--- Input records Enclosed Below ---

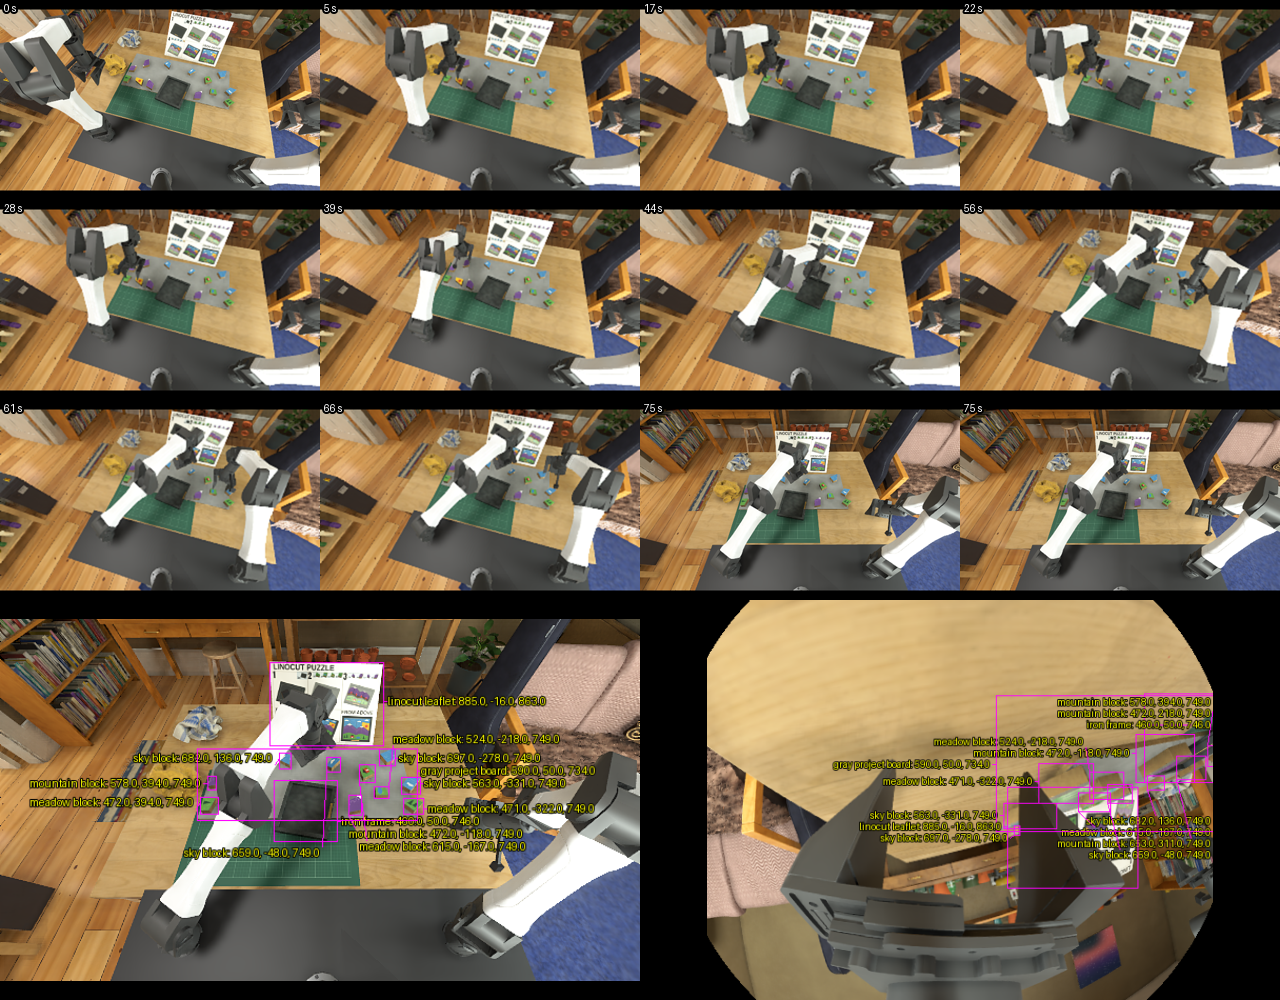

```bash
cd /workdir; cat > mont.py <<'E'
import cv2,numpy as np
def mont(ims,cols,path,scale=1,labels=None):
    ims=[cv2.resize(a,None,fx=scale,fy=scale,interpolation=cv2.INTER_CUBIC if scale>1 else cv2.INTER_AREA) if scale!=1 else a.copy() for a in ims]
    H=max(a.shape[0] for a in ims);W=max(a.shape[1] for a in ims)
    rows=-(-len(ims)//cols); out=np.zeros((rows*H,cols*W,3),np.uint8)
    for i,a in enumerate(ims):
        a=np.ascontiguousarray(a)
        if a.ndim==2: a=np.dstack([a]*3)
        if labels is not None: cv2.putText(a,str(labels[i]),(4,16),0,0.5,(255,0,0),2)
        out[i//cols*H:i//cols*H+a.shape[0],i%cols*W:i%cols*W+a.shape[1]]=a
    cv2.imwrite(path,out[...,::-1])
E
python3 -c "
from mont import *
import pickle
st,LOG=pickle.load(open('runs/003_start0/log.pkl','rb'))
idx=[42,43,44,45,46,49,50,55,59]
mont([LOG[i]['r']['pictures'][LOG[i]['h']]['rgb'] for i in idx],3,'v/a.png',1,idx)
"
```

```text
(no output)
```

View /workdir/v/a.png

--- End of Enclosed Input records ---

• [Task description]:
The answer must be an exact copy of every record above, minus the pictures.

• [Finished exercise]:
```bash
cd /workdir; cat > mont.py <<'E'
import cv2,numpy as np
def mont(ims,cols,path,scale=1,labels=None):
    ims=[cv2.resize(a,None,fx=scale,fy=scale,interpolation=cv2.INTER_CUBIC if scale>1 else cv2.INTER_AREA) if scale!=1 else a.copy() for a in ims]
    H=max(a.shape[0] for a in ims);W=max(a.shape[1] for a in ims)
    rows=-(-len(ims)//cols); out=np.zeros((rows*H,cols*W,3),np.uint8)
    for i,a in enumerate(ims):
        a=np.ascontiguousarray(a)
        if a.ndim==2: a=np.dstack([a]*3)
        if labels is not None: cv2.putText(a,str(labels[i]),(4,16),0,0.5,(255,0,0),2)
        out[i//cols*H:i//cols*H+a.shape[0],i%cols*W:i%cols*W+a.shape[1]]=a
    cv2.imwrite(path,out[...,::-1])
E
python3 -c "
from mont import *
import pickle
st,LOG=pickle.load(open('runs/003_start0/log.pkl','rb'))
idx=[42,43,44,45,46,49,50,55,59]
mont([LOG[i]['r']['pictures'][LOG[i]['h']]['rgb'] for i in idx],3,'v/a.png',1,idx)
"
```

```text
(no output)
```

View /workdir/v/a.png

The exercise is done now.